Le mpox est une maladie émergente caractérisée cliniquement par une éruption cutanée associée à de la fièvre et à des adénopathies. Cette maladie, dans sa forme africaine classique, guérit généralement d'elle-même, sauf chez les enfants dénutris souffrant d'une co-infection bactérienne et chez certains patients infectés par le VIH. Elle est historiquement endémique dans les forêts d'Afrique Centrale et de l'Ouest. En 2022-2023, une épidémie s'est déclarée avec une distribution mondiale par le biais d'une transmission par voie sexuelle, principalement chez les hommes ayant des rapports sexuels avec d'autres hommes. Cette pandémie a touché près de 100000 personnes et fait environ 150 morts. Actuellement, on observe une augmentation significative des cas en Afrique Centrale, en particulier en République démocratique du Congo, avec une épidémie à l'est du pays et dans les pays voisins, et ce principalement par transmission lors de rapports hétérosexuels.
Le mpox est une zoonose d'origine africaine causée par le virus monkeypox (MPXV), un Orthopoxvirus. Malgré de nombreuses études, son réservoir animal n'a toujours pas été identifié. Cependant, plusieurs pistes, dont notre récente étude basée sur des niches écologiques, indiquent que le réservoir est constitué de rongeurs, en particulier d'espèces d'écureuils arboricoles, comme Funisciurus anerythrus, vivants dans les forêts tropicales d'Afrique Centrale et de l'Ouest. Notre hypothèse est que cet écureuil africain ou une espèce apparentée est le ou l'un des réservoirs animaux du MPXV.
Nos objectifs sont d'identifier quelle(s) espèce(s) de rongeurs est/sont impliquée(s) en tant qu'hôte(s) réservoir, de caractériser son/leur histoire évolutive sur la base de données génétiques, de faire une comparaison avec l'évolution spatio-temporelle des MPXV d'origine zoonotique, et de détecter et caractériser le MPXV dans des spécimens de musée collectés en Afrique Centrale et en Afrique de l'Ouest depuis des années, voire des décennies.
Pour réaliser ce projet, nous devons comparer la phylogéographie de plusieurs espèces d'écureuils avec celle du MPXV. Il est donc nécessaire de générer des séquences d'ADN sur des écureuils géoréférencés collectés dans les forêts tropicales d'Afrique Centrale et de l’Ouest.

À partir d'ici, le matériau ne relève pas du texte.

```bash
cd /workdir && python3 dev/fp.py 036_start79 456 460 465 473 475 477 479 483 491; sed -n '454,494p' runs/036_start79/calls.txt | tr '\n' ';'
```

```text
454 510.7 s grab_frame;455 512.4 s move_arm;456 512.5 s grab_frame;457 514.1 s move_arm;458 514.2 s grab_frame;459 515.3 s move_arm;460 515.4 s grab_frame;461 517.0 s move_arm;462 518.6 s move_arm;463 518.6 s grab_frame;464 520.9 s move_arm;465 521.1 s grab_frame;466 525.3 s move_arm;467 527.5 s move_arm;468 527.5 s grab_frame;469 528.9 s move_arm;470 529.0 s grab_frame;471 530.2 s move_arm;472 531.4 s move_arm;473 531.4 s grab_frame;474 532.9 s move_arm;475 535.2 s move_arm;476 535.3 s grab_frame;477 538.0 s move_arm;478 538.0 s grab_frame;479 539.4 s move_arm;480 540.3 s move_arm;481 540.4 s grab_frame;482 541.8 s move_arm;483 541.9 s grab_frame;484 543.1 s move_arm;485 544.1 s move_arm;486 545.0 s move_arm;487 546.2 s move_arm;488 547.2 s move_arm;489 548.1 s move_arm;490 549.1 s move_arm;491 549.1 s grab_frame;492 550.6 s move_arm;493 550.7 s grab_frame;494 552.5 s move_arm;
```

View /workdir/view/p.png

Pour cela, nous avons déjà obtenu une grande série d'ADN, à partir de biopsies réalisées sur des spécimens conservés dans des collections muséales (MNHN à Paris, RMCA à Tervuren, etc.) L'approche « muséomique » présente deux avantages : elle évite toute mission de terrain pour collecter des animaux dans les forêts d'Afrique, ce qui signifie aucun impact environnemental, et nous permet de tester la présence du MPXV dans des spécimens collectés aux XIXème et XXème siècles, ce qui pourrait s'avérer particulièrement utile pour dater la diversification passée du virus. Nos résultats préliminaires indiquent que les extraits d'ADN des spécimens de musée peuvent être amplifiés par PCR et séquencés par NGS, générant ainsi l'ADN génomique des hôtes et du MPXV.
Les étapes de notre étude sont : a) prélever des spécimens supplémentaires d'écureuils dans les collections des musées afin d'avoir une série provenant de la plupart des pays d'Afrique Centrale et de l'Ouest, b) déterminer la qualité des ADN afin de sélectionner ceux qui seront utilisés pour la PCR, la capture d'exon et les NGS, c) assembler des séquences de haute qualité à partir de ces spécimens, d) inférer la phylogéographie de plusieurs espèces d'écureuils provenant d'Afrique tropicale, e) établir une comparaison avec la phylogéographie des MPXV d'origine zoonotique en termes de structures géographiques et d'estimations du temps de divergence, f) détecter et caractériser les MPXV présents dans les spécimens d'écureuils des collections, g) inclure ces séquences dans les analyses phylogénétiques afin de mieux estimer l'échelle de temps moléculaire de l'évolution des MPXV.
Sur la base de toutes ces données, nous croyons que notre approche expérimentale, combinée à notre expertise en mammalogie, phylogénie et virologie moléculaire, nous permettra de répondre rapidement à nos hypothèses de travail concernant le réservoir animal du MPXV.